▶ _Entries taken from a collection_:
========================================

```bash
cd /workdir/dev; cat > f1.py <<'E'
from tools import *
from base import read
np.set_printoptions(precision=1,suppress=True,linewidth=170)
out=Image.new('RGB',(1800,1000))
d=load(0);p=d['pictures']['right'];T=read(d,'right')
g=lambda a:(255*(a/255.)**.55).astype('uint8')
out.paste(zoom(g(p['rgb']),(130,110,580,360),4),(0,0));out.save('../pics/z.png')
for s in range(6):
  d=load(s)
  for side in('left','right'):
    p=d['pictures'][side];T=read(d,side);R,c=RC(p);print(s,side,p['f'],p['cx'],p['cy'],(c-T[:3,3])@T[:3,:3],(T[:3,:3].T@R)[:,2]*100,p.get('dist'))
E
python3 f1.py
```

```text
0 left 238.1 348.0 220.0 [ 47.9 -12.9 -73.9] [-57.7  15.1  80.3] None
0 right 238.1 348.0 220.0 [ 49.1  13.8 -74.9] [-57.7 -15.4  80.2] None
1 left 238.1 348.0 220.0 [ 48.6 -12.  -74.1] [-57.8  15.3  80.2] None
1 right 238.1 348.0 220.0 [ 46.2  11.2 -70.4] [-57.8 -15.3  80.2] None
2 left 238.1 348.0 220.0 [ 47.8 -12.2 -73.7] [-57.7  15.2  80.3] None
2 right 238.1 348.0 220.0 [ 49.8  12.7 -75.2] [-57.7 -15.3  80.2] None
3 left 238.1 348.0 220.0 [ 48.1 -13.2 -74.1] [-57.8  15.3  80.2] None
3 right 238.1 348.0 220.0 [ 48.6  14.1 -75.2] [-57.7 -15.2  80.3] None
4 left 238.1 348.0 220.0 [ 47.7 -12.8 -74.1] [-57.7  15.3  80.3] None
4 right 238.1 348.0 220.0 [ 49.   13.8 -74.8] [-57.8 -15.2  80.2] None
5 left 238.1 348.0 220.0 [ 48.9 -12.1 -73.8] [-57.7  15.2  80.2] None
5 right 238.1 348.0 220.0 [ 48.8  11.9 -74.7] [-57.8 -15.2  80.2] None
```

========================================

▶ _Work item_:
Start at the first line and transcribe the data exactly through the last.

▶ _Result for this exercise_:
```bash
cd /workdir/dev; cat > f1.py <<'E'
from tools import *
from base import read
np.set_printoptions(precision=1,suppress=True,linewidth=170)
out=Image.new('RGB',(1800,1000))
d=load(0);p=d['pictures']['right'];T=read(d,'right')
g=lambda a:(255*(a/255.)**.55).astype('uint8')
out.paste(zoom(g(p['rgb']),(130,110,580,360),4),(0,0));out.save('../pics/z.png')
for s in range(6):
  d=load(s)
  for side in('left','right'):
    p=d['pictures'][side];T=read(d,side);R,c=RC(p);print(s,side,p['f'],p['cx'],p['cy'],(c-T[:3,3])@T[:3,:3],(T[:3,:3].T@R)[:,2]*100,p.get('dist'))
E
python3 f1.py
```

```text
0 left 238.1 348.0 220.0 [ 47.9 -12.9 -73.9] [-57.7  15.1  80.3] None
0 right 238.1 348.0 220.0 [ 49.1  13.8 -74.9] [-57.7 -15.4  80.2] None
1 left 238.1 348.0 220.0 [ 48.6 -12.  -74.1] [-57.8  15.3  80.2] None
1 right 238.1 348.0 220.0 [ 46.2  11.2 -70.4] [-57.8 -15.3  80.2] None
2 left 238.1 348.0 220.0 [ 47.8 -12.2 -73.7] [-57.7  15.2  80.3] None
2 right 238.1 348.0 220.0 [ 49.8  12.7 -75.2] [-57.7 -15.3  80.2] None
3 left 238.1 348.0 220.0 [ 48.1 -13.2 -74.1] [-57.8  15.3  80.2] None
3 right 238.1 348.0 220.0 [ 48.6  14.1 -75.2] [-57.7 -15.2  80.3] None
4 left 238.1 348.0 220.0 [ 47.7 -12.8 -74.1] [-57.7  15.3  80.3] None
4 right 238.1 348.0 220.0 [ 49.   13.8 -74.8] [-57.8 -15.2  80.2] None
5 left 238.1 348.0 220.0 [ 48.9 -12.1 -73.8] [-57.7  15.2  80.2] None
5 right 238.1 348.0 220.0 [ 48.8  11.9 -74.7] [-57.8 -15.2  80.2] None
```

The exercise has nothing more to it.